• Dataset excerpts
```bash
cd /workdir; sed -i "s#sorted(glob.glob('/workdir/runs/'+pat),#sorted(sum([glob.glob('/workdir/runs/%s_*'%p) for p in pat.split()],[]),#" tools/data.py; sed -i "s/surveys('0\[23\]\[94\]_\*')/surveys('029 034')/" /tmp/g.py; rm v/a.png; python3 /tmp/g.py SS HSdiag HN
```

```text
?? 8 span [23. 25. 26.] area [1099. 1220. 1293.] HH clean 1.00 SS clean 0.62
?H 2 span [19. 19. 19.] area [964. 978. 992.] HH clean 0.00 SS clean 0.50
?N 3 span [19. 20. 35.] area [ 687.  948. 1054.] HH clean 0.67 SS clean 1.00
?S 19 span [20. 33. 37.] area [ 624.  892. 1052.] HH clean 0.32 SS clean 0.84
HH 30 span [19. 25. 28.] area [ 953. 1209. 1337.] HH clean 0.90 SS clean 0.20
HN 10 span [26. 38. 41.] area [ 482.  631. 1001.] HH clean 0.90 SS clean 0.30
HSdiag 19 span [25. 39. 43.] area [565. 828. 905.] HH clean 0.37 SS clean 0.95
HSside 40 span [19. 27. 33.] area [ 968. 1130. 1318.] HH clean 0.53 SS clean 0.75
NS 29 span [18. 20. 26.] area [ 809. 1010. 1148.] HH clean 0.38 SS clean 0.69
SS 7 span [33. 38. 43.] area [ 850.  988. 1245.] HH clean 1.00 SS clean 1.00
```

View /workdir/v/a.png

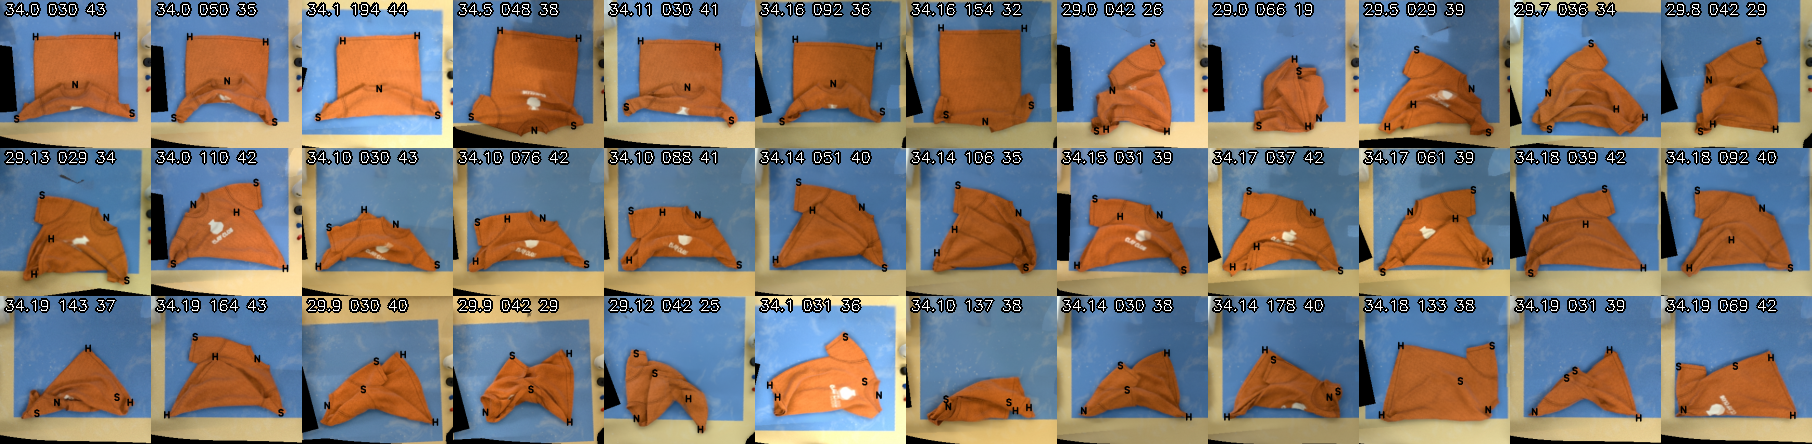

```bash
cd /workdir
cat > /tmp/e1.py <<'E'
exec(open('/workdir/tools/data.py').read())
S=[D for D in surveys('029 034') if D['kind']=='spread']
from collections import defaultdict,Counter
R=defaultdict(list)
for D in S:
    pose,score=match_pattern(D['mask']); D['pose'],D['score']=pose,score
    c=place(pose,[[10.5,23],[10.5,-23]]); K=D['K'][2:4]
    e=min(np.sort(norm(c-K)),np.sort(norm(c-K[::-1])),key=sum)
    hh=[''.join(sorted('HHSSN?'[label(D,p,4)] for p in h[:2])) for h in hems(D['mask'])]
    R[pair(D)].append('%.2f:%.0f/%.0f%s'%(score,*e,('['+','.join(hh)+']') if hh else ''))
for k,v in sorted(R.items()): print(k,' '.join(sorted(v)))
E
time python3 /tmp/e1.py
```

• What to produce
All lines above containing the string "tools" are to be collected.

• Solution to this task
cd /workdir; sed -i "s#sorted(glob.glob('/workdir/runs/'+pat),#sorted(sum([glob.glob('/workdir/runs/%s_*'%p) for p in pat.split()],[]),#" tools/data.py; sed -i "s/surveys('0\[23\]\[94\]_\*')/surveys('029 034')/" /tmp/g.py; rm v/a.png; python3 /tmp/g.py SS HSdiag HN
exec(open('/workdir/tools/data.py').read())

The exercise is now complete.